Issues discussed include:
I. Protectionist impulses, and populist reflexes, in U.S. history from the candidature of William
Jennings Bryan for the Presidency (1873) and the Louisiana Governorship of Huey Long
(1928-32) to the Presidency of Donald Trump.
II. The mercantilist legacy. European statecraft in the early modern era was governed by
mercantilist doctrines. National wealth was equated with the possession of bullion (gold and
silver) and sovereign princes, their courtiers and representative assemblies alike, equated the
‘national interest’ with the maintenance of a favourable balance of trade, pursued through
the imposition of tariffs and the granting of monopolies. The arguments of David Ricardo
(1772-1823) in favour of free trade delivered, it is supposed, the coup de grace to
mercantilism. Successive crises in the post-1945 British economy’s ‘balance of payments’,
together with a short-lived ‘I’m Backing Britain’ campaign (1968), showed mercantilism’s
continuing appeal to the public mind and its legislators.

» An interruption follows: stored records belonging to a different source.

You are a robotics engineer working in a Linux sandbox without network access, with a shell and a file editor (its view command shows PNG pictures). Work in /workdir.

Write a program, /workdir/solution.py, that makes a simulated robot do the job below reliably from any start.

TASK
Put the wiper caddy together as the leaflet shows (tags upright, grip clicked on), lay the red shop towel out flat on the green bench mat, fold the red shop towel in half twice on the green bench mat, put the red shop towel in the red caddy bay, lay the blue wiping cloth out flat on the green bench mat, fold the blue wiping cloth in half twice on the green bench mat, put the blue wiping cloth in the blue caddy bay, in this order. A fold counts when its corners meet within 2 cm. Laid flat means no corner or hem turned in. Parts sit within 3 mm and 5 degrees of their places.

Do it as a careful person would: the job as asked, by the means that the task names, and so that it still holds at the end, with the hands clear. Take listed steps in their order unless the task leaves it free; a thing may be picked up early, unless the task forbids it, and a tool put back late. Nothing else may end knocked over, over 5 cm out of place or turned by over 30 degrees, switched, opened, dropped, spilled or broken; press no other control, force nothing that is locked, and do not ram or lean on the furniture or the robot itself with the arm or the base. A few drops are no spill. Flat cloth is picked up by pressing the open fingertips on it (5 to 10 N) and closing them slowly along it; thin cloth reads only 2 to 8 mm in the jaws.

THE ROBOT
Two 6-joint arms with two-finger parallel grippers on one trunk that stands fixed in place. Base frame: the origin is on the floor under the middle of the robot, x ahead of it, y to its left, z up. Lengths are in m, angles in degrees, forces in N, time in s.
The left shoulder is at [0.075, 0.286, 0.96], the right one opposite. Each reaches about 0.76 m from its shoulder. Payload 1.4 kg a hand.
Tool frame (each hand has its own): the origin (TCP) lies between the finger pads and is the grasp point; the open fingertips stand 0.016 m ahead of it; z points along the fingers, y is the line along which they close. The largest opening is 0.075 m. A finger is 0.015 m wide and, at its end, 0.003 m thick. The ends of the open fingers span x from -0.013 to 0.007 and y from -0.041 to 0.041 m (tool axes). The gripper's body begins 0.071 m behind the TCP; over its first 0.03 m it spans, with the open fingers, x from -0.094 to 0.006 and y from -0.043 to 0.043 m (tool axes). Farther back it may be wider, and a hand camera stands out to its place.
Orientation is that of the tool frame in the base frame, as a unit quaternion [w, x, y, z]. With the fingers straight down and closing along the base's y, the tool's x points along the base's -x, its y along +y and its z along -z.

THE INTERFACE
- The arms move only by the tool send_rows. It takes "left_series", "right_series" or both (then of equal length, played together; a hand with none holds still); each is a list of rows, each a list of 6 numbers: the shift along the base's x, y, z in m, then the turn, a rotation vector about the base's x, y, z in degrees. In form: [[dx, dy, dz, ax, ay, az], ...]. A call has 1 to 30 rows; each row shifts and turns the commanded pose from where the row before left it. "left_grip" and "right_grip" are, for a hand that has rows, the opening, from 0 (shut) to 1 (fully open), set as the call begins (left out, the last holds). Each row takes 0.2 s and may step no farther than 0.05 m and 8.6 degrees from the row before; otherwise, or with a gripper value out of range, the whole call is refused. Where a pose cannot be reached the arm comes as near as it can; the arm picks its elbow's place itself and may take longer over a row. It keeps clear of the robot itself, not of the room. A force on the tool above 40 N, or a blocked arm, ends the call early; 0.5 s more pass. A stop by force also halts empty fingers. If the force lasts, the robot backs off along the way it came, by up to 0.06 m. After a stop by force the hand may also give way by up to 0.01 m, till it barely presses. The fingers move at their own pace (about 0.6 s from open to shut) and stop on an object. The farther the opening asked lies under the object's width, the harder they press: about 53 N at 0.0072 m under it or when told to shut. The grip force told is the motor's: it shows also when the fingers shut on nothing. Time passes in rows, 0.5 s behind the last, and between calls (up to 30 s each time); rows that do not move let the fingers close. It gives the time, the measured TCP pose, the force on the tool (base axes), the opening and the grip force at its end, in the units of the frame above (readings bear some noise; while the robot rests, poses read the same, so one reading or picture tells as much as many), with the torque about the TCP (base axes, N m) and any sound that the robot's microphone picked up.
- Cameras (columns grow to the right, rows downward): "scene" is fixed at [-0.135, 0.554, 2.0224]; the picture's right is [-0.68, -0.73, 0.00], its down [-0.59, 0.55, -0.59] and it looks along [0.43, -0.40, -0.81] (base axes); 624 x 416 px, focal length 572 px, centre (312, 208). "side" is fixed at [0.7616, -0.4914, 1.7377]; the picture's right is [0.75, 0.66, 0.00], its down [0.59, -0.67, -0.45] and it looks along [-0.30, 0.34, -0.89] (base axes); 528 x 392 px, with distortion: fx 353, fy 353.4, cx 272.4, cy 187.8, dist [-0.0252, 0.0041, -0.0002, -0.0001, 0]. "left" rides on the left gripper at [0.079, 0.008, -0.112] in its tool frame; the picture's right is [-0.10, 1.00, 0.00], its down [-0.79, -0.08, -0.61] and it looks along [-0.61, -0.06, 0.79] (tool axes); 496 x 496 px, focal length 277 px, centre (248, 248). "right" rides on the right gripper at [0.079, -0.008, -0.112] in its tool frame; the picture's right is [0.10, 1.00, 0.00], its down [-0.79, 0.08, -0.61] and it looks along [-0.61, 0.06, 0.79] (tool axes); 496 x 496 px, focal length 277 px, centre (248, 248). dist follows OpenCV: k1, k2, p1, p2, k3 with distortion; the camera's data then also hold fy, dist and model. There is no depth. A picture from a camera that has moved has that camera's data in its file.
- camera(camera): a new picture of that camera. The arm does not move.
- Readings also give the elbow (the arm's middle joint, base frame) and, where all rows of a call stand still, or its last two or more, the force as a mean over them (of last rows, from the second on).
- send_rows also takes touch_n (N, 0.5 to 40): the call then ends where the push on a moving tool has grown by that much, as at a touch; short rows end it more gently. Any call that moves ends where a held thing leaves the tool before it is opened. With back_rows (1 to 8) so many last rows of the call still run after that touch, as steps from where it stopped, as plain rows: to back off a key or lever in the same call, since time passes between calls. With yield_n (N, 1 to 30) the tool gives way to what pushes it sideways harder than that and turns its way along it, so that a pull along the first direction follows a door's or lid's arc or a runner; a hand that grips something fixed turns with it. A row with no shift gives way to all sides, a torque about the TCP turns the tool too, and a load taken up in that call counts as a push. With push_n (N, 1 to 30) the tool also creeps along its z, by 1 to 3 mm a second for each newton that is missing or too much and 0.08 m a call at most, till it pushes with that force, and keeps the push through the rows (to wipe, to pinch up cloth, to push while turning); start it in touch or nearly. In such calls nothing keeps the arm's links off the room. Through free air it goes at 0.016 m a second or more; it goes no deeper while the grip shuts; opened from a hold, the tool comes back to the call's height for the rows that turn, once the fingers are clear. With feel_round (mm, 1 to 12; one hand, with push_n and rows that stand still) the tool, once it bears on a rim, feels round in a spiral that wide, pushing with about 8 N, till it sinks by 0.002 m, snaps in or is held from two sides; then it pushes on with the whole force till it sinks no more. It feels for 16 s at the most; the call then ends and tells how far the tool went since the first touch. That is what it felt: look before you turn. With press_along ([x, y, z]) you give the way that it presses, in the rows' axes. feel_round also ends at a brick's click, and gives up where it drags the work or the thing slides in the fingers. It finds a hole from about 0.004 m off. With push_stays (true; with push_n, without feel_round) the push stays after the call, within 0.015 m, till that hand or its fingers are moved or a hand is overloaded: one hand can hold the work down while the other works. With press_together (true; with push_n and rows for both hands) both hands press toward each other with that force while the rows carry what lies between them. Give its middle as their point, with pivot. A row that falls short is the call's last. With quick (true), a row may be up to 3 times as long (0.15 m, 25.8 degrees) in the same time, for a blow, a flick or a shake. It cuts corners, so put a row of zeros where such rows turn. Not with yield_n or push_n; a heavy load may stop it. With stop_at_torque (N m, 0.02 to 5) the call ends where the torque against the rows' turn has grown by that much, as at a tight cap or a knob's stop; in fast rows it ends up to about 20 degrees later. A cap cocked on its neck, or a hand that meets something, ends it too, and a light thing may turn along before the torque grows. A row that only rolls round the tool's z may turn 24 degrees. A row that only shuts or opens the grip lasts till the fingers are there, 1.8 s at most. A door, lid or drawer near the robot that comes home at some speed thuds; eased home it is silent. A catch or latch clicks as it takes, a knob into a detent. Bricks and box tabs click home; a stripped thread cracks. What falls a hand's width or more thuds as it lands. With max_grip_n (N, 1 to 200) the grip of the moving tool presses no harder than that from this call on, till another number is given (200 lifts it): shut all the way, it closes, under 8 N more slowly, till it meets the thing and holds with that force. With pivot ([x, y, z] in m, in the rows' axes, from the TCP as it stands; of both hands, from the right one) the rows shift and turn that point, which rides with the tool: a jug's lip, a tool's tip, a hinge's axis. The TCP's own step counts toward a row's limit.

III. When does a ‘free trade area’ become a protectionist zone? A survey of economic policy
pursued by the Europe’s continental powers from the formation of the ‘Coal and Steel
Community’ (1950) to the European Union structures authorised by signatories to the
Maastricht Treaty (1992) reveals a commitment to some typically ‘free trade’ goals. These
include restrictions on governmental subsidies to individual companies and businesses as
well as a promotion of a tariff -free exchange of goods and services across national borders.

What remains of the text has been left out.